Future of EU Data Protection:Improving Governance, Enforcement and Accountability
The EU's data protection framework, a comprehensive, and actively evolving system led by key legislation such as the General Data Protection Regulation (GDPR), the Digital Services Act, and the Artificial Intelligence (AI) Act, is seen as one of the most robust systems for protecting personal data anywhere in the world. The complex overlap of new regulations such as the AI Act and Digital Markets Act with existing ones like GDPR is a key challenge facing policymakers, however, as are the difficulty for businesses in meeting compliance obligations, the lack of resources and technical capacity for regulators to effectively enforce them, keeping pace with rapid technological changes, and ensuring public understanding and awareness of their rights.
In November 2025, the European Commission published its Digital Package designed to overhaul existing digital, data and A rules. The Commission is proposing to weaken some aspects of the GDPR and the AI Act to reduce compliance burdens and stimulate economic growth and AI development. The Commission’s proposals includes “a set of technical amendments to a large corpus of digital legislation, selected to bring immediate relief to businesses, public administrations, and citizens alike, and to stimulate competitiveness.” Key changes include making it easier for companies to use personal data for AI training without prior consent, providing clearer rules on sharing anonymised data, and updating cookie rules to reduce "consent fatigue". The UK, meanwhile, is also making changes to its data protection and AI rules to reduce burdens and encourage innovation, which has led to concerns it could be "undercutting" EU standards and risk its EU data adequacy status.

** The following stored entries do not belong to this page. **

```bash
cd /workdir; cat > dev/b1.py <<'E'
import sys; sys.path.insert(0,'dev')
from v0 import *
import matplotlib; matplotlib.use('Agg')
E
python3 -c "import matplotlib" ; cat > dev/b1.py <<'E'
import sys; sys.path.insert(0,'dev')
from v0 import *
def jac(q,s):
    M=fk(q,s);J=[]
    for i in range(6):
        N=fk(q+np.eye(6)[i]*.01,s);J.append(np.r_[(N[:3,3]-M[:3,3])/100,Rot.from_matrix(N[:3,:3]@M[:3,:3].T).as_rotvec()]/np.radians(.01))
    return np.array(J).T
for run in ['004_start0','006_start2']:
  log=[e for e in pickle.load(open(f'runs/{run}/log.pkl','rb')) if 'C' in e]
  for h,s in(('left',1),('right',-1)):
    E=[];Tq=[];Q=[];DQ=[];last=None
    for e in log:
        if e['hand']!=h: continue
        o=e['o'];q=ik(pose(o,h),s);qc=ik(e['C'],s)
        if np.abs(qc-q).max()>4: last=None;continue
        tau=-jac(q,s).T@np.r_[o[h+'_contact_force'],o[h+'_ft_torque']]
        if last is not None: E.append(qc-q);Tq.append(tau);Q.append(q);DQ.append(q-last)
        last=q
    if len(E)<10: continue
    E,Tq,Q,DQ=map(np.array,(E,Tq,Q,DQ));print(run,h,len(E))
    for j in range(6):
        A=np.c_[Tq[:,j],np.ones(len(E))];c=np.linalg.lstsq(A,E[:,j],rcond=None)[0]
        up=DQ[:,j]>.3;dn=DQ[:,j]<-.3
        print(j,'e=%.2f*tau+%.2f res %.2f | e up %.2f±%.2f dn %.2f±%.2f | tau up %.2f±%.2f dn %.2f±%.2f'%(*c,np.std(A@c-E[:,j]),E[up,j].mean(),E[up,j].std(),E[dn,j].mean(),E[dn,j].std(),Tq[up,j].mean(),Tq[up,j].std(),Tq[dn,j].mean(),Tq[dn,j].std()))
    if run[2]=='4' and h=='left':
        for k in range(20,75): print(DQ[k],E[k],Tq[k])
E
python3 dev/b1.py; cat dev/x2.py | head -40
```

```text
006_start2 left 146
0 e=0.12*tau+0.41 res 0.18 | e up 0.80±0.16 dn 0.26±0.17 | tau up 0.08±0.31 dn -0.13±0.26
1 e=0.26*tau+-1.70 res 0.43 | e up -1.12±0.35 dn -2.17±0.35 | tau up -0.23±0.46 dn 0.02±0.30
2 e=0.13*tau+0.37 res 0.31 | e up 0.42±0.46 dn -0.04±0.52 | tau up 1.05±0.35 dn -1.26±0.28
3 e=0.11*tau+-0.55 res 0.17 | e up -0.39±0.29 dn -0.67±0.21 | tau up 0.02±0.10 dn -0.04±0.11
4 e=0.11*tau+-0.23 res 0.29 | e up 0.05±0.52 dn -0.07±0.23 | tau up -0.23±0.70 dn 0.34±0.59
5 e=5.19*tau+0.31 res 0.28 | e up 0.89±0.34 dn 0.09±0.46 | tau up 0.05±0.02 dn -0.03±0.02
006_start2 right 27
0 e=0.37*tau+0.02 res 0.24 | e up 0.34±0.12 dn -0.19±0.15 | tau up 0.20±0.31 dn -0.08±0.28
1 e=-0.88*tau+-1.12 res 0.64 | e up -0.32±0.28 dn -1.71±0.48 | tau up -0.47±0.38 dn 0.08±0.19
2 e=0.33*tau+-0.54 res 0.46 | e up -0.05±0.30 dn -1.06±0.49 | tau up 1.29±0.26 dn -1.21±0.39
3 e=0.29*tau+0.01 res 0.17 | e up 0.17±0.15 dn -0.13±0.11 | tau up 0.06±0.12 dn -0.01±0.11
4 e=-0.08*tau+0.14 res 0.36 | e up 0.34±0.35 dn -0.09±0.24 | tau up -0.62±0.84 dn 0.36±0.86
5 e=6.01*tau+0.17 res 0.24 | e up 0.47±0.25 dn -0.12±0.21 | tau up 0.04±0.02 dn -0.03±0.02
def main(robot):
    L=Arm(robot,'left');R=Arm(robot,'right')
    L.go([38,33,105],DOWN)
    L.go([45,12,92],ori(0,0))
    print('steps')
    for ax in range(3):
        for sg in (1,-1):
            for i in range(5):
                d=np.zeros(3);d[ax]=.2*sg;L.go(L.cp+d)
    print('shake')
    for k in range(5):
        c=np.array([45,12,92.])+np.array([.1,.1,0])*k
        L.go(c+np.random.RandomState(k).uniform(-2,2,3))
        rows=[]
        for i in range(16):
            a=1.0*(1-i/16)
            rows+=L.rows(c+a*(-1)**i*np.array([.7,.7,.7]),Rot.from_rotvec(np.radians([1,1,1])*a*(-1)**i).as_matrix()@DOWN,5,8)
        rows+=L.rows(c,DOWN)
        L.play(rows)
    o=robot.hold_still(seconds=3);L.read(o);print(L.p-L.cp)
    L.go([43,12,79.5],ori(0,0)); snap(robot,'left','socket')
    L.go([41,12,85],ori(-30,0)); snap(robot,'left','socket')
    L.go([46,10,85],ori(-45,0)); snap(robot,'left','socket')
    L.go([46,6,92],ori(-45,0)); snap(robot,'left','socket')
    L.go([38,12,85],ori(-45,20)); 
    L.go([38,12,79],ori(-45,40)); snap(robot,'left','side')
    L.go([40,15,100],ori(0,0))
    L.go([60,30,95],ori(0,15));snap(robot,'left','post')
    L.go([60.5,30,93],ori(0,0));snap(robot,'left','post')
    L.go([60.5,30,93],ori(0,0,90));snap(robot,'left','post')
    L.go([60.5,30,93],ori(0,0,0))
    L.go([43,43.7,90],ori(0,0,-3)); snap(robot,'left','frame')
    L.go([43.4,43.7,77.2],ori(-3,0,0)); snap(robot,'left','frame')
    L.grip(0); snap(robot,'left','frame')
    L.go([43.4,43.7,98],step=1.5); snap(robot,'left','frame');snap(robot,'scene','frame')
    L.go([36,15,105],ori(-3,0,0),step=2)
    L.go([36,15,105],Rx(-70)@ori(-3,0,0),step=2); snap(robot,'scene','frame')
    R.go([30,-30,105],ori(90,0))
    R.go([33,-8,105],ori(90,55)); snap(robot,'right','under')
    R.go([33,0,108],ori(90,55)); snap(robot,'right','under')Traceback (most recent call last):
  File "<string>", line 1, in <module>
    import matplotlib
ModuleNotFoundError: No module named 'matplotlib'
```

The Commission’s proposed changes have drawn significant criticism from privacy advocates who argue they amount to a "massive rollback" of digital protections and are a caving in to pressure from Big Tech and the Trump administration in the US. A coalition of 127 civil society groups and trade unions has pushed back on the European Commission’s proposed changes. The package is seen as gutting core provisions of the EU’s robust GDPR, as well as its ePrivacy Directive, Data Act and AI Act. The coalition of trade unions and civil society groups published an open letter decrying the Commission’s changes, arguing: “What is being presented as a ‘technical streamlining’ of EU digital laws is, in reality, an attempt to covertly dismantle Europe's strongest protections against digital threats. These are the protections that keep everyone’s data safe, governments accountable, protect people from having artificial intelligence (AI) systems decide their life opportunities and ultimately keep our societies free from unchecked surveillance.”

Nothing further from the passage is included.